A menudo nos encontramos con familias que se relacionan a través de la violencia. Muchos de estos chicos/as, la mayoría adolescentes, insultan, faltan al respeto a sus padres/madres e incluso, en muchos casos, llegan a la agresión física. Estos padres/madres, insisten en la estrategia ineficaz de la repetición, convencidos de que a través del monólogo (empleamos el término “monólogo”, porque para que fuese un diálogo tendrían que hablar ambas partes) van a mejorar la actitud de su hijo o solucionar la situación conflictiva, cuando así lo único que hacen, es cronificar y agravar situaciones insostenibles. En muchas ocasiones, esas reacciones violentas transmiten un mensaje de fondo del hijo/a que es algo así como: “reacciona, ponme límites, te piso porque me dejas, no puedo respetar a alguien que se deja ningunear así, que se rebaja a mi nivel, necesito a un adulto que me marque pautas y que sea capaz de hacerlas cumplir…”. Cuando un padre permite, de un modo u otro, que su hijo/a lo maltrate, le está enviando el mensaje implícito de que no es digno de respeto.
El respeto hay que ganarlo. Si bien es cierto que cada hijo es un mundo y que las pautas educativas que funcionan con uno no funcionan con otro; también es verdad que hay chicos/as más “revoltosos/as” o rebeldes que otros/as, pero, lo que no es cierto, es que repitiendo doscientas veces el mismo discurso, vayamos a lograr educar a nadie. Los propios animales, sin capacidad de raciocinio, son capaces de marcar límites de forma clara y contundente; nunca una cría se atrevería a atacar a su madre. Por ejemplo, en los galliñeros, las jerarquías están muy claras y al que intenta saltárselas, se le responde con contundencia y de inmediato, dejándole claro “quien manda”. Resaltamos estas dos palabras (contundencia y de inmediato), porque son claves a la hora de marcar límites y por lo tanto, de educar.
Está claro, que solamente marcando límites no se puede educar a una persona de forma adecuada, esto es sólo el punto de partida, la base sobre la que asentar todo lo demás. Para poder educar debemos tener autoridad moral sobre la persona a educar; si no logramos el respeto, difícilmente vamos a poder servirle de guía en su proceso de aprendizaje.

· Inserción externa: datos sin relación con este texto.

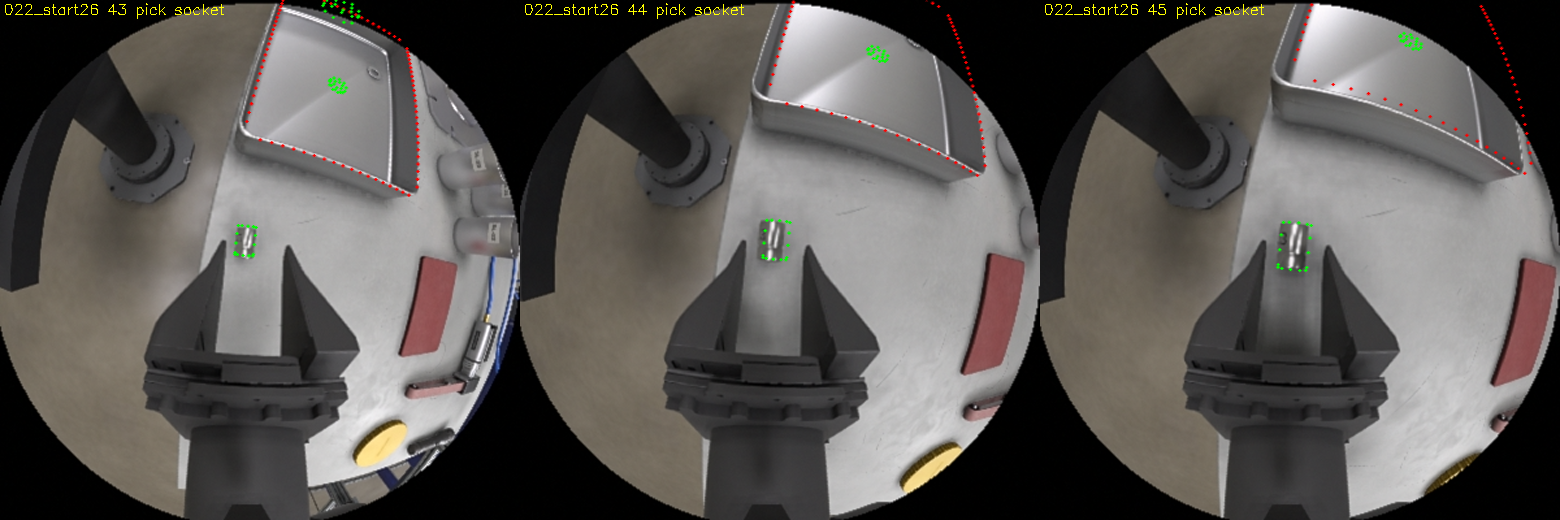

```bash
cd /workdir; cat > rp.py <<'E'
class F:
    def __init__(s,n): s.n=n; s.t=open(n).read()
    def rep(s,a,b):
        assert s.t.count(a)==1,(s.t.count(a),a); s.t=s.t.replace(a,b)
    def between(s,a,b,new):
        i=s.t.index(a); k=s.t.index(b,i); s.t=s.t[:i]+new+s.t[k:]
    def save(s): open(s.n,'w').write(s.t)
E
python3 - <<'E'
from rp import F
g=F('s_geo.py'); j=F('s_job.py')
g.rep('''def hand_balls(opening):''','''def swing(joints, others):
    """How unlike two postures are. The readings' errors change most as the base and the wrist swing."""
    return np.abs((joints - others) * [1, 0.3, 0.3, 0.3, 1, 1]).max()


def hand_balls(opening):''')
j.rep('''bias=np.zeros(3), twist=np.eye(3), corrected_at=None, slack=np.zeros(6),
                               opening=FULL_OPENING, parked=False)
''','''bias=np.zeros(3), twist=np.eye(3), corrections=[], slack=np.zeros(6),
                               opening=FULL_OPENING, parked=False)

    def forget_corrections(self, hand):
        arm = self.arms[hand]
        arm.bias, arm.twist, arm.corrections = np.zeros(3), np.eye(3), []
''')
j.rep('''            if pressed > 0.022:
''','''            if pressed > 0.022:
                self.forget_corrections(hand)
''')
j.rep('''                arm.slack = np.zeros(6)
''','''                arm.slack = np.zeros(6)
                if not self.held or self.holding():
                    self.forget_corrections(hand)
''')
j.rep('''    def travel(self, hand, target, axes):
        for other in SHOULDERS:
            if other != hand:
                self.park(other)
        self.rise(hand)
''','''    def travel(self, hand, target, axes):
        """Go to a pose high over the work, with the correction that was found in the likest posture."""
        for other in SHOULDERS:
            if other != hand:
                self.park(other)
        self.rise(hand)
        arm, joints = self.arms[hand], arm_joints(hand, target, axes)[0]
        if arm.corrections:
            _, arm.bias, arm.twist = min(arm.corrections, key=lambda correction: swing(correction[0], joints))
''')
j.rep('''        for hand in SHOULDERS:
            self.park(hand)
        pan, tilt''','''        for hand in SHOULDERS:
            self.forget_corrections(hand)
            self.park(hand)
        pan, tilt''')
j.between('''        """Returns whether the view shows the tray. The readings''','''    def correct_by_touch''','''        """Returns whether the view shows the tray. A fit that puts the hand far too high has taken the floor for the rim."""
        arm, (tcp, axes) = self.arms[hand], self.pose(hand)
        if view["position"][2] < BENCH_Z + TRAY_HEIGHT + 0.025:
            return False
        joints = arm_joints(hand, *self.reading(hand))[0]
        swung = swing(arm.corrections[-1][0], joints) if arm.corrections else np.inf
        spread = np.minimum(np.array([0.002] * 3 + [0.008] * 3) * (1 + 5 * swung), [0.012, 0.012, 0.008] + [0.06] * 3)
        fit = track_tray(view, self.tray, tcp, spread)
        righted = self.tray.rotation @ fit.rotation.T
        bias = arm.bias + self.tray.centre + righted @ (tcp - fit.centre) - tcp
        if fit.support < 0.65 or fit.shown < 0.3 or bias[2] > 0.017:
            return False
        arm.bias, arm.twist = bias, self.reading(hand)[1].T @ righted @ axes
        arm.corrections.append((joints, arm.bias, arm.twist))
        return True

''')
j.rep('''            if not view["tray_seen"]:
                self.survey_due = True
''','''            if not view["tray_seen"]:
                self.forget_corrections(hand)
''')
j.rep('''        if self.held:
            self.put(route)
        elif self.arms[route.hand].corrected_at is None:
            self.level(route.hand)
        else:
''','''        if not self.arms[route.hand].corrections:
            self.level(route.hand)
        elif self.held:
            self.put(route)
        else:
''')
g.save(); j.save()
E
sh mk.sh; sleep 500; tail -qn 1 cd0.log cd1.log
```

Consentir conlleva criar futuros adultos sin tolerancia a la frustración, personas caprichosas que aprendieron que cada vez que patean consiguen lo que quieren (primero pateando, luego gritando, luego insultando, luego empujando,… para terminar pegando). Cada vez que se cede a un chantaje de este tipo, el mensaje que les estamos enviando a los/as chicos/as es que las cosas se alcanzan por la fuerza e insistiendo; terminan aprendiendo que persistiendo consiguen lo que pretendían, sean “chuches”, el móvil, o lo que sea; “cuando se cansen de escucharme ya me lo darán” (este sería el pensamiento del/de la chico/a en cuestión). Sin embargo, los que tienen que desistir son ellos y los que no se pueden permitir el lujo de ceder son los padres/madres o los educadores/as, ya que están formando personas que tienen que ser libres, autónomas, con habilidades sociales, afectuosas, personas sanas y autorrealizadas; es decir: el objetivo son ellos, su formación como personas.
Cada vez que se enfadan o cogen una rabieta y por eso se les da lo que piden, ya sea por vergüenza, por no discutir, por no enfrentarse, o por miedo al “que dirán los vecinos” si tengo que ser yo quien levante la voz para que se cumpla una orden, o por cansancio, porque es cansado educar, estamos perdiendo una batalla en la que las consecuencias las va a pagar nuestro/a hijo/a. Quien no tiene límites es un ser alienado, un ser que está fuera de si mismo, alguien esclavo de sus necesidades primarias, un sufridor que no es capaz de gozar de nada ni de valorar nada, en definitiva, un desgraciado.
Para poder educar a un/una hijo/a en el diálogo, primero hay que enseñarle qué son los límites, el respeto, la humildad, el esfuerzo. Luego, ante esta persona sensible, empática, razonable, podremos trabajar el razonamiento, los valores, los principios y aquí, llegados a este punto, sí podremos dialogar, porque ya tendremos ante nosotros a una persona que nos responda.
Pero para llegar a esto, hay que partir de lo concreto, hay que ser firmes, cariñosos, flexibles a veces, otras inflexibles y sobre todo, saber escuchar a la persona que tenemos frente a nosotros y a nosotros mismos.